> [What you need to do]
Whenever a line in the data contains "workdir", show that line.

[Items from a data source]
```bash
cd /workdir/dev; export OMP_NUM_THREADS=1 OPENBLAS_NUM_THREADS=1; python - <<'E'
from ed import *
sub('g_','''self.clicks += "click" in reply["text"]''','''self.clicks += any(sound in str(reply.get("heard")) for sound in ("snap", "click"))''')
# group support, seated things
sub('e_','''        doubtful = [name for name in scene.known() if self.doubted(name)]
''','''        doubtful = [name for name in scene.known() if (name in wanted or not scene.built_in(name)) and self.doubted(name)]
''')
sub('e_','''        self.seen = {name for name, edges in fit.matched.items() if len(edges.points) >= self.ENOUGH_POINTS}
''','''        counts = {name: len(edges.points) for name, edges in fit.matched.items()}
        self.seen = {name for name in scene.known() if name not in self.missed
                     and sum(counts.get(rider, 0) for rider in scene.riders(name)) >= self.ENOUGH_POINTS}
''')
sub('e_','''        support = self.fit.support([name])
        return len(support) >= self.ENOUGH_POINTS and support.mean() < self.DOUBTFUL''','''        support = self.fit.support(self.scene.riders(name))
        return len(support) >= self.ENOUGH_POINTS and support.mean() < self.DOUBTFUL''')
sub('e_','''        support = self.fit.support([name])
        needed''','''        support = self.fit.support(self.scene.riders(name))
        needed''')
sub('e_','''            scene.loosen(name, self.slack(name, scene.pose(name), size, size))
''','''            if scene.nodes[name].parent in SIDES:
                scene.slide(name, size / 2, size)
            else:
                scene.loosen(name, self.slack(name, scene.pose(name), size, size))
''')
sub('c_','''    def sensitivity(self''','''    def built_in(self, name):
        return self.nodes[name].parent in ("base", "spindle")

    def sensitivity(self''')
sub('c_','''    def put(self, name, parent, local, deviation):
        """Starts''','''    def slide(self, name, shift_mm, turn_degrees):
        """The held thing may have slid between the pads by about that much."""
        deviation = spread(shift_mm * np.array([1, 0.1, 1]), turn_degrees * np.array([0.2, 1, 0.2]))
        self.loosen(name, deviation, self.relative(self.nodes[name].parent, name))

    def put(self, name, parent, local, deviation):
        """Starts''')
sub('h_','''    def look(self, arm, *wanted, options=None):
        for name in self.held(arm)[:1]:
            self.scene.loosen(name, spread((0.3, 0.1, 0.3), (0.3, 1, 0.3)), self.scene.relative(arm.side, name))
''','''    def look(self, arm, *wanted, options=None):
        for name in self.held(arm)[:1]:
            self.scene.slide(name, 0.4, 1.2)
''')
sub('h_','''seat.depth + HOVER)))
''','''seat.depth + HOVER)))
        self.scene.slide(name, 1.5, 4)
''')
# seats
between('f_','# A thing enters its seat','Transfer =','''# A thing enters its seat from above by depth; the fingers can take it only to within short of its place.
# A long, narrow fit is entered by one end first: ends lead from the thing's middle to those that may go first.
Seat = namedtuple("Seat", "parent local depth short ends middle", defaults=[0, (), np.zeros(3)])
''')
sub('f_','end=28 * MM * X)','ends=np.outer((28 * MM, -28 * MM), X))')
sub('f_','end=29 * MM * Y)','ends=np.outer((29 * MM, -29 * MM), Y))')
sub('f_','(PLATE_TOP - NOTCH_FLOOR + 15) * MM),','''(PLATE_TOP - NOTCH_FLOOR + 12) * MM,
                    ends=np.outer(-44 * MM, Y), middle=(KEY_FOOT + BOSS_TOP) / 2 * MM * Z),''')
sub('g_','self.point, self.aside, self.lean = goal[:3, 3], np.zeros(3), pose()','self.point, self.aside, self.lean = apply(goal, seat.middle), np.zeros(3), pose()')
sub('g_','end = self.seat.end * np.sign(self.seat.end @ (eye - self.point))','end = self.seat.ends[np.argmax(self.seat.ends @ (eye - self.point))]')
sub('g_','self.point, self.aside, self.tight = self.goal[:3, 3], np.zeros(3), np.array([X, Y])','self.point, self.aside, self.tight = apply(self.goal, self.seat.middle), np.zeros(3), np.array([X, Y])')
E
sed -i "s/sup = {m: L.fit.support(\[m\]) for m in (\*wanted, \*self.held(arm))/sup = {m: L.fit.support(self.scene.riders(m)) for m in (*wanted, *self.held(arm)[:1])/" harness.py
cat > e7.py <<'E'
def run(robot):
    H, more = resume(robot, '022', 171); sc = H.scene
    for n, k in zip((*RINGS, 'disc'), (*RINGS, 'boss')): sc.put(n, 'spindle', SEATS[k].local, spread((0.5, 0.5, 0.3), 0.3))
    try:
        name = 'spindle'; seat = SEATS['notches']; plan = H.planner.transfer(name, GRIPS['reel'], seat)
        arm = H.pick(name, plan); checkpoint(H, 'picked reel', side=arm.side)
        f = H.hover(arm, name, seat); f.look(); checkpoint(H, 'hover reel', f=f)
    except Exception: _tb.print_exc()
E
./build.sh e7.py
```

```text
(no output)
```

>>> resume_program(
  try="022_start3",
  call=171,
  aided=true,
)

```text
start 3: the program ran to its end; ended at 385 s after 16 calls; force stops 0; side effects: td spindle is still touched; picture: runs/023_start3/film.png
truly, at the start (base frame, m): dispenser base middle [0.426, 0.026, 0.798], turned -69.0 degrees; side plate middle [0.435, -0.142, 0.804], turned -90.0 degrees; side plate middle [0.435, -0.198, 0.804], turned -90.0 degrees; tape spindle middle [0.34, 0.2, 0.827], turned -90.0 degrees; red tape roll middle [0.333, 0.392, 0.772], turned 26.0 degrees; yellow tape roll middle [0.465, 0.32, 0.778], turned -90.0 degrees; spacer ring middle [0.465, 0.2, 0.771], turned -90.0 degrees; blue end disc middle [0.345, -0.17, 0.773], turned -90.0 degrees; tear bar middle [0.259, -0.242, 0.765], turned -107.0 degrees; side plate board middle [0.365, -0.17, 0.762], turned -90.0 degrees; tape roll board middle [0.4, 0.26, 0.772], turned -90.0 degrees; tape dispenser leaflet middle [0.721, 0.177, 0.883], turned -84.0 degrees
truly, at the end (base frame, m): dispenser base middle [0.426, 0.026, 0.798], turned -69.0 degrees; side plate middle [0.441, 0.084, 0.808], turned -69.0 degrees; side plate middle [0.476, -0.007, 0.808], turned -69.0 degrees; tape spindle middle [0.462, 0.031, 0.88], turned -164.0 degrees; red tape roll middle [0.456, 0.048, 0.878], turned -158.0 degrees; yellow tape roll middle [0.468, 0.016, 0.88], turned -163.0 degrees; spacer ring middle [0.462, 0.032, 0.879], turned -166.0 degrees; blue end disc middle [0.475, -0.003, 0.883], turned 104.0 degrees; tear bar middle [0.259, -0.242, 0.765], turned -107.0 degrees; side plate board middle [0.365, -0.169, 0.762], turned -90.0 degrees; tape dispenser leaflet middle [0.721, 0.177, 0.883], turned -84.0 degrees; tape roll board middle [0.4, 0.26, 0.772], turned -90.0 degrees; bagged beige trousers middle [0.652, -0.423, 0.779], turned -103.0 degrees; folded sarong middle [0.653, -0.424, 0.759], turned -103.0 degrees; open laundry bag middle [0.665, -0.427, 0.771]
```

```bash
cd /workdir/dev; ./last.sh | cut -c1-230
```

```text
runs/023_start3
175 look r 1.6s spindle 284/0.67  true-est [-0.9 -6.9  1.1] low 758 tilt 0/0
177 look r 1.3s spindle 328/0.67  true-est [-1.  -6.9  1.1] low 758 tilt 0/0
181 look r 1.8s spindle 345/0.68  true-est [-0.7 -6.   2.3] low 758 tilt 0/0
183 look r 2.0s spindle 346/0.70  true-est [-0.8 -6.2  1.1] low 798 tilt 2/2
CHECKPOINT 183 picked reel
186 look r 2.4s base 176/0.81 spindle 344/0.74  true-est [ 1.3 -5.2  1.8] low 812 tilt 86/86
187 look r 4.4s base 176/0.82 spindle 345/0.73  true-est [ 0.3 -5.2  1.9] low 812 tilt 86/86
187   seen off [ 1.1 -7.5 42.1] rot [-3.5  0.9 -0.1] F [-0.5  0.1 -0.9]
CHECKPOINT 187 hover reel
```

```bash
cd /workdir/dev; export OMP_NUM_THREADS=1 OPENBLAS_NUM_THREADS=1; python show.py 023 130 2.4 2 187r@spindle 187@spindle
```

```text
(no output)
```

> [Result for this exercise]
cd /workdir/dev; export OMP_NUM_THREADS=1 OPENBLAS_NUM_THREADS=1; python - <<'E'
cd /workdir/dev; ./last.sh | cut -c1-230
cd /workdir/dev; export OMP_NUM_THREADS=1 OPENBLAS_NUM_THREADS=1; python show.py 023 130 2.4 2 187r@spindle 187@spindle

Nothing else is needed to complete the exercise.